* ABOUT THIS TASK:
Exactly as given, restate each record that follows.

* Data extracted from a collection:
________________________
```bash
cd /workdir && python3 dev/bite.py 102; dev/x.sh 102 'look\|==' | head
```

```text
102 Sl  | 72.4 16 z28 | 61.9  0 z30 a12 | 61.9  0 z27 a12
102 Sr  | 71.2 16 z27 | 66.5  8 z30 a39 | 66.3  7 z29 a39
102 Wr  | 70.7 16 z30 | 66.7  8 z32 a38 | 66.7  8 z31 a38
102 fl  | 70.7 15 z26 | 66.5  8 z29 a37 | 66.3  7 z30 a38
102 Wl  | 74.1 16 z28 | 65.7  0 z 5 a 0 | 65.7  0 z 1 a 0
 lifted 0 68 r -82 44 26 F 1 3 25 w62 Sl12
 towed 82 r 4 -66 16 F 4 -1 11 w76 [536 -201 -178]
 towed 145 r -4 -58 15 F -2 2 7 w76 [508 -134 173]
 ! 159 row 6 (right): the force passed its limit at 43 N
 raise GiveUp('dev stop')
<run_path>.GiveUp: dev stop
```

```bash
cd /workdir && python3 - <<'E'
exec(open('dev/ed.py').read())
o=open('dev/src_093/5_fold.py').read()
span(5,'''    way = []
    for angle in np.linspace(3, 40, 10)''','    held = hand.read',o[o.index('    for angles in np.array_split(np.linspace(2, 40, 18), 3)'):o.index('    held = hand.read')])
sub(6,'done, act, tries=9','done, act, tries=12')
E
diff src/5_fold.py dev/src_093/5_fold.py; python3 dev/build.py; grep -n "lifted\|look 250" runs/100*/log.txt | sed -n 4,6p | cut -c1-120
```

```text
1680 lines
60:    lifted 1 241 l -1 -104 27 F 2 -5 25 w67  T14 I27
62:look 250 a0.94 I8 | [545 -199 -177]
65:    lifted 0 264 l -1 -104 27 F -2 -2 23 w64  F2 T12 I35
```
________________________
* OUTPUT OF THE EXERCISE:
```bash
cd /workdir && python3 dev/bite.py 102; dev/x.sh 102 'look\|==' | head
```

```text
102 Sl  | 72.4 16 z28 | 61.9  0 z30 a12 | 61.9  0 z27 a12
102 Sr  | 71.2 16 z27 | 66.5  8 z30 a39 | 66.3  7 z29 a39
102 Wr  | 70.7 16 z30 | 66.7  8 z32 a38 | 66.7  8 z31 a38
102 fl  | 70.7 15 z26 | 66.5  8 z29 a37 | 66.3  7 z30 a38
102 Wl  | 74.1 16 z28 | 65.7  0 z 5 a 0 | 65.7  0 z 1 a 0
 lifted 0 68 r -82 44 26 F 1 3 25 w62 Sl12
 towed 82 r 4 -66 16 F 4 -1 11 w76 [536 -201 -178]
 towed 145 r -4 -58 15 F -2 2 7 w76 [508 -134 173]
 ! 159 row 6 (right): the force passed its limit at 43 N
 raise GiveUp('dev stop')
<run_path>.GiveUp: dev stop
```

```bash
cd /workdir && python3 - <<'E'
exec(open('dev/ed.py').read())
o=open('dev/src_093/5_fold.py').read()
span(5,'''    way = []
    for angle in np.linspace(3, 40, 10)''','    held = hand.read',o[o.index('    for angles in np.array_split(np.linspace(2, 40, 18), 3)'):o.index('    held = hand.read')])
sub(6,'done, act, tries=9','done, act, tries=12')
E
diff src/5_fold.py dev/src_093/5_fold.py; python3 dev/build.py; grep -n "lifted\|look 250" runs/100*/log.txt | sed -n 4,6p | cut -c1-120
```

```text
1680 lines
60:    lifted 1 241 l -1 -104 27 F 2 -5 25 w67  T14 I27
62:look 250 a0.94 I8 | [545 -199 -177]
65:    lifted 0 264 l -1 -104 27 F -2 -2 23 w64  F2 T12 I35
```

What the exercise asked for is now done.